What has happened here is not capitalism, capitalism is about taking risks, these buffoons believed they were operating in a risk free/reduced environment, which they were not.
That environment was created for them by very clever people who thought they could know the unknowns (as mr Rumsfeld said) ..and created computer models that pretended to support this stupid idea.
All the experimental evidence says, when humans think they are in a safe environment they take more risks, and this is what happened on a gigantic scale.
at the heart of all this, is not greed, but Pseudo-science.
Falsified? Just like public beaches, libraries, roads, and parks?
What is pseudo – science is capitalist based usury systems.
Further to John’s update, the US government is effectively extending government deposit insurance to money market funds by pumping $230 billion into merchant banks to be used to buy illiquid assets from the funds so they can meet investor redemptions.
http://www.abc.net.au/news/stories/2008/09/19/2369267.htm
Having set the precedent, like Fannie Mae, money market accounts now have an “implicit government guarantee”
“Falsified? Just like public beaches, libraries, roads, and parks?”

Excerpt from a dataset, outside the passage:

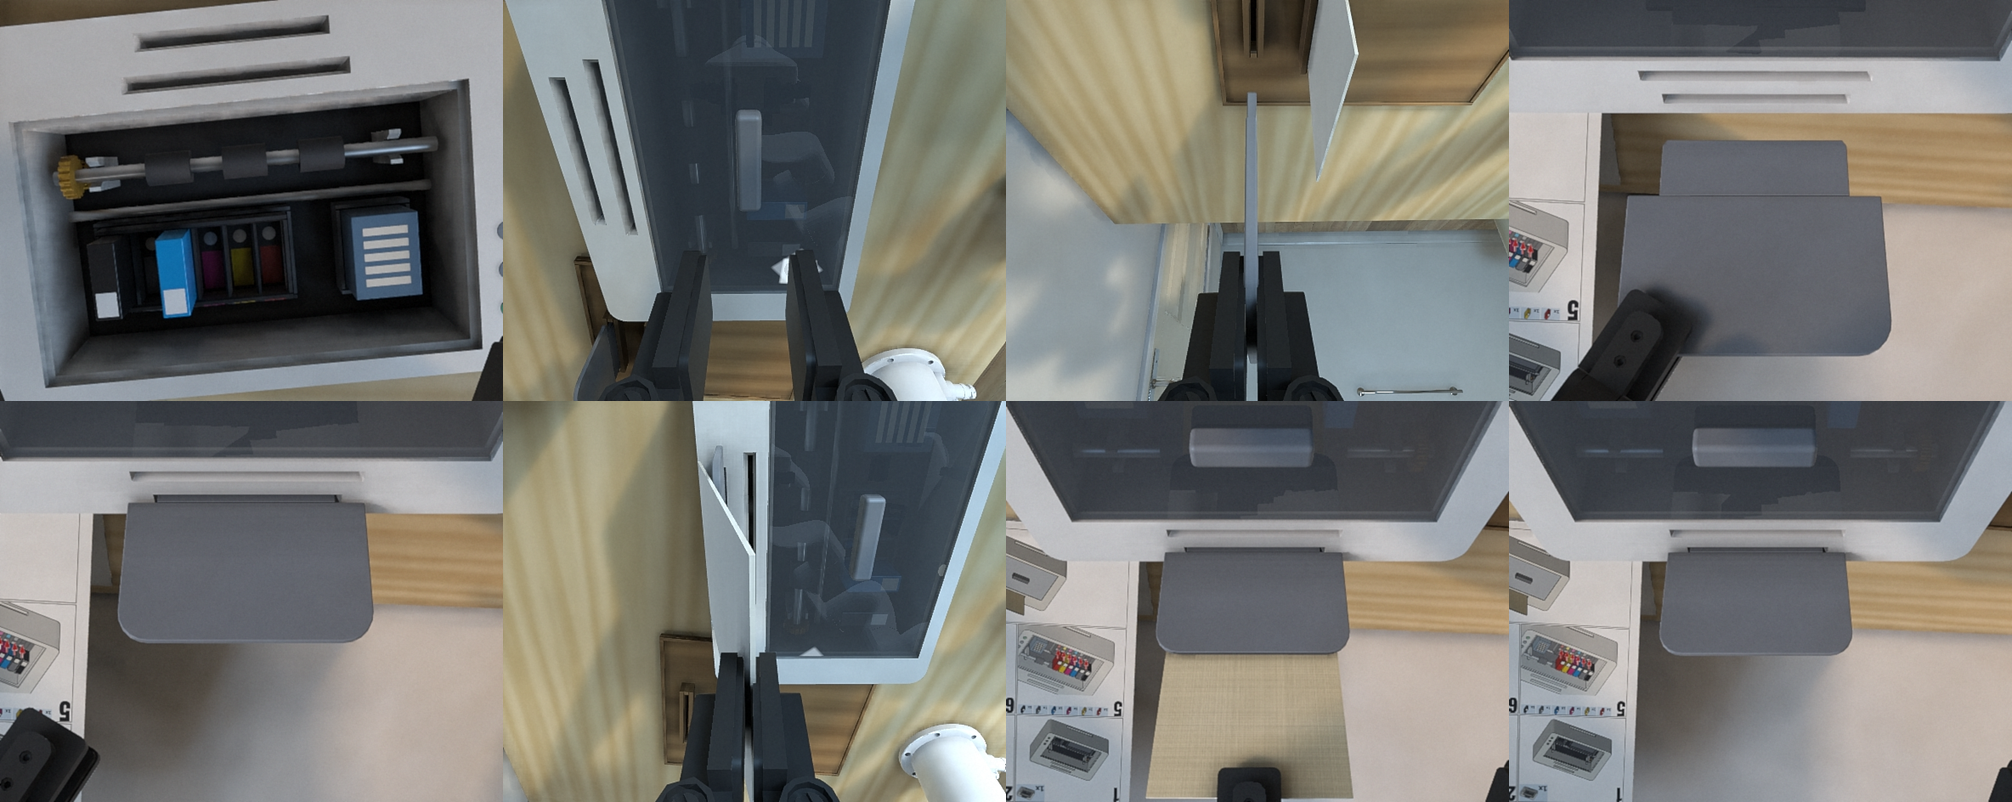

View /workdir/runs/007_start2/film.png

Actually, the theory that public beaches, libraries, roads and parks do in fact exist is supported by quite a bit of empirical evidence. It would be difficult to falsify the ‘beaches exist’ hypothesis. Sorry, what was your point? That socialism = public ownership of public goods?
BBB
As I noted a while back, the term “socialist” has become meaningless and should be retired.
off-topic #29
The coal industry is now in a bit of a bind, do they come out and say clean coal is nonsense and argue against carbon trading, or do they suck it up.
I think it’s just like the GST, to get the thing up a few things that don’t made sense will be done to outflank the knockers. I think it’s called politics.
Ian, a whole lot of words have become meaningless. But I think we should try to reclaim some of them from meaninglessness. Neoliberal is one that ought to be wrested from the control of Naomi Klein fan club. Fascist and socialist are probably too far gone to ever make them useful in intelligent conversation.
BBB
The gold standard is long gone, now it’s only paper, as long as the fed (or whoever) can pull the money back when the private sector gets over itself they can add liquidity as desired. The way they get the stuff back is to lend not give it away. What they get as collateral really only effects pull back leakage.
That seems to be the rub; all the chit chat in the world dont mean diddley squat unless you are prepared to back it up with cash.
Andrew
The short sale suffers from the same problem as the futures trade, i.e. you might eventually be right, but you can still get wiped out in the meantime. Like, you sell mac bank at $26 and the next day it’s at $36.
I don’t think there’s a serious problem in understanding either “neoliberal” or “social democratic”, and since these terms span the effective spectrum of debate here, that’s all to the good.
Not to say that each of these terms doesn’t cover a wide range of political positions, but I know what to expect when I see them. But “conservative”, “liberal” and “socialist” are not nearly so satisfactory.